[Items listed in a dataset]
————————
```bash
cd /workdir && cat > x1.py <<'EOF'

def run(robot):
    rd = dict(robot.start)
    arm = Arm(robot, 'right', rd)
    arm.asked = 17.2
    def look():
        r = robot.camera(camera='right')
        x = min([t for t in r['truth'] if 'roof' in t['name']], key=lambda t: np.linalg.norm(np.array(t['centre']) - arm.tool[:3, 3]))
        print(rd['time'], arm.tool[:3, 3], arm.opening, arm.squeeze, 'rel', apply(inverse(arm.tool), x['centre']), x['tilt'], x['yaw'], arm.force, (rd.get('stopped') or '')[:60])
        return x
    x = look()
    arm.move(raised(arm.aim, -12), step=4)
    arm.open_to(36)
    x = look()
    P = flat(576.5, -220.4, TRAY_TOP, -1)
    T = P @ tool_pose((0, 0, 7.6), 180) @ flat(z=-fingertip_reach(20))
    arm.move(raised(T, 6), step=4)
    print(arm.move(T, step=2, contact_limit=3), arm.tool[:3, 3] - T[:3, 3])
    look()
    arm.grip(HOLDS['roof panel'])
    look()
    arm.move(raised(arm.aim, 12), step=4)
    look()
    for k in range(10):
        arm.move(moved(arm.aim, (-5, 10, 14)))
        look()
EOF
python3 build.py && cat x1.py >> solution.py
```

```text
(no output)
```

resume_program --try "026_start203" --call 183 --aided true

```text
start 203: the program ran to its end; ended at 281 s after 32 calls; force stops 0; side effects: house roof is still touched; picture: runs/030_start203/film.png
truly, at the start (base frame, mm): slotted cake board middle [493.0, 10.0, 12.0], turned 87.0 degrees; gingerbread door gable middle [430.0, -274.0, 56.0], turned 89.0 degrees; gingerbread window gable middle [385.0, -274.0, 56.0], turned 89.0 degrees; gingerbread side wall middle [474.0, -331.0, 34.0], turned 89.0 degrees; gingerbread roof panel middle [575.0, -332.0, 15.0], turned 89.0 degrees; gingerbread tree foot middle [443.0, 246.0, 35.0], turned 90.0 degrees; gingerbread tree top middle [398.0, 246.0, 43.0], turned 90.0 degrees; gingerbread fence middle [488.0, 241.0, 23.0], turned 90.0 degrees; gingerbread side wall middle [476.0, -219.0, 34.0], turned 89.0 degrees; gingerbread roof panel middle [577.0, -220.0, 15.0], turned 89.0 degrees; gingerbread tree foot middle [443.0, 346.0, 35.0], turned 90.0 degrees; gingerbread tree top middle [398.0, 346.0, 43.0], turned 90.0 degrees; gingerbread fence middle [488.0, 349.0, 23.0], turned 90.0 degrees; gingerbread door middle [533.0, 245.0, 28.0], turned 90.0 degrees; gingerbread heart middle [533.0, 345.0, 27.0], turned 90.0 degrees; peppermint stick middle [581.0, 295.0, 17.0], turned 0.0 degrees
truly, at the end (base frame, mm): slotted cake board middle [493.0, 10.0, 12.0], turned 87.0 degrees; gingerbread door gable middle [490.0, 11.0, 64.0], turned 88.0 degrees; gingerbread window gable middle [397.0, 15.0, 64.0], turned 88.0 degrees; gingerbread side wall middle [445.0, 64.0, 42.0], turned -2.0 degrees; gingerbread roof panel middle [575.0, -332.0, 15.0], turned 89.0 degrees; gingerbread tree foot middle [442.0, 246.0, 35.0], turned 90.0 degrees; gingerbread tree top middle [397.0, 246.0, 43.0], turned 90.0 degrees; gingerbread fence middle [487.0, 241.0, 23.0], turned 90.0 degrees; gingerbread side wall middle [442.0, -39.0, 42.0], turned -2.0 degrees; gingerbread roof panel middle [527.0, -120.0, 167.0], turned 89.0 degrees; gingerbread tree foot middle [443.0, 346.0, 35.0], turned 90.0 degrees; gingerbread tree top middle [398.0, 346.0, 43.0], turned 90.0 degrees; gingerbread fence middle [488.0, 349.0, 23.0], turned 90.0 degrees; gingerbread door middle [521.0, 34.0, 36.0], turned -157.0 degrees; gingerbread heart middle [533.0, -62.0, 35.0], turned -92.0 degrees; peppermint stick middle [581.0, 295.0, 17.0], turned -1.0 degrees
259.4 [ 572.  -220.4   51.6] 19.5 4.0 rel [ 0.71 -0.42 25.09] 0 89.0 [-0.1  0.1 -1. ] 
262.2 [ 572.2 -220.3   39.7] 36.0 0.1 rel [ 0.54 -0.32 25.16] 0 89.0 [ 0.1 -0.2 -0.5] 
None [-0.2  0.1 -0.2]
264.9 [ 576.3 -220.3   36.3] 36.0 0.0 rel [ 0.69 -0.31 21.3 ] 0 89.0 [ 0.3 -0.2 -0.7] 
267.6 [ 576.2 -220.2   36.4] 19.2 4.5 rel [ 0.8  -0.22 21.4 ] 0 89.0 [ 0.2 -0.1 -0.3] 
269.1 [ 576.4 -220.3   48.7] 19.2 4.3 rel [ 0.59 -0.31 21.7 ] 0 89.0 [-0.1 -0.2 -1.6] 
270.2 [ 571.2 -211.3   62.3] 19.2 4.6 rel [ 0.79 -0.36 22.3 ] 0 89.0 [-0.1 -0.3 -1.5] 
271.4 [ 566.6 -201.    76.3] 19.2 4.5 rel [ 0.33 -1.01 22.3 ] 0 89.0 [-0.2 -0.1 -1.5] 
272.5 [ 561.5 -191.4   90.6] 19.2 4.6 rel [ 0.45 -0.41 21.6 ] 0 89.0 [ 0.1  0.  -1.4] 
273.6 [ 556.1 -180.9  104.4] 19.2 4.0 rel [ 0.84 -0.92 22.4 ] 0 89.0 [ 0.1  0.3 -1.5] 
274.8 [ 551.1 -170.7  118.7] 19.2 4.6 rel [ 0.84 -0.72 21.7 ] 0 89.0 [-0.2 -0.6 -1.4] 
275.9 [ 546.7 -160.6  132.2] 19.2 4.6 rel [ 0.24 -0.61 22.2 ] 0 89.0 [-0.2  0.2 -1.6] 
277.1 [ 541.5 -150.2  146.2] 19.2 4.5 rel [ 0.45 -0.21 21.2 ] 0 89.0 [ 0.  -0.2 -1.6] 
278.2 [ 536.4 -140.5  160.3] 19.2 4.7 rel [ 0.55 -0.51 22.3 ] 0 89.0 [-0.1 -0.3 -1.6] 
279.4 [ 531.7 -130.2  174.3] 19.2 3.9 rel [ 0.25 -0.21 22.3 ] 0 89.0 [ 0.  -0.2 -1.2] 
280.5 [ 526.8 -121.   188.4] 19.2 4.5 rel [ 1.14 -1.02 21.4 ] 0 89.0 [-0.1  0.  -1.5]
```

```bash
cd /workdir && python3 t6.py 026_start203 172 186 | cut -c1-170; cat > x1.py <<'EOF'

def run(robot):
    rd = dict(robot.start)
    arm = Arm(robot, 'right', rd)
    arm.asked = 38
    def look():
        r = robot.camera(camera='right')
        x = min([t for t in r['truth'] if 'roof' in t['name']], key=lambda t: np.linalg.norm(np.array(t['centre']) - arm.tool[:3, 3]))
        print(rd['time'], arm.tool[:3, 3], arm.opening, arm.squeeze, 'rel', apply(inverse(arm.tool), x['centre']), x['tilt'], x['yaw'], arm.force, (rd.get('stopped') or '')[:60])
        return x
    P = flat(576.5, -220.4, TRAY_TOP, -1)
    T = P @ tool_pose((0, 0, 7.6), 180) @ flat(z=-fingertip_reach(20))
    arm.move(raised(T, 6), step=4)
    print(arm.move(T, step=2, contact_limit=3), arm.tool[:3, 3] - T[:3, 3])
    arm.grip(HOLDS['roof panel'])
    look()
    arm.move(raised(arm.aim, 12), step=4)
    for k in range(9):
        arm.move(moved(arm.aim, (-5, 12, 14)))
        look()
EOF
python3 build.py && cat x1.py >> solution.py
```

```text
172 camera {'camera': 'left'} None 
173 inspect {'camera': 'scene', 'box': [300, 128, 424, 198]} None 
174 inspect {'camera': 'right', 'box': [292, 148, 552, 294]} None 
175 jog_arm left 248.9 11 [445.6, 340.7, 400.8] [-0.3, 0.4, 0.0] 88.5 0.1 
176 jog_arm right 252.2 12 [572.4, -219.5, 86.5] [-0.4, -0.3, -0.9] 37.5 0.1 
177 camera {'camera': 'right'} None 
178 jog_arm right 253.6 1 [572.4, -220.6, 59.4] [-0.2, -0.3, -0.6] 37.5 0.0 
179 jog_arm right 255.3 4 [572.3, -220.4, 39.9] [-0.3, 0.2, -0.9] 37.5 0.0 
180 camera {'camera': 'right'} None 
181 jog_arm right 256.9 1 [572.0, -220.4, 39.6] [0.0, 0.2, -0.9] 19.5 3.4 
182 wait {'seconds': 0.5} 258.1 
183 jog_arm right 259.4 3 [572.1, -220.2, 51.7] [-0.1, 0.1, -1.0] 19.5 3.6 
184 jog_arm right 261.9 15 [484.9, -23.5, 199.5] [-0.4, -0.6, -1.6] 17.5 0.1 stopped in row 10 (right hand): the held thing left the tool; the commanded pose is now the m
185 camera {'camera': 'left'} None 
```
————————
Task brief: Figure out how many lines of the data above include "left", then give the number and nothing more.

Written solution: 4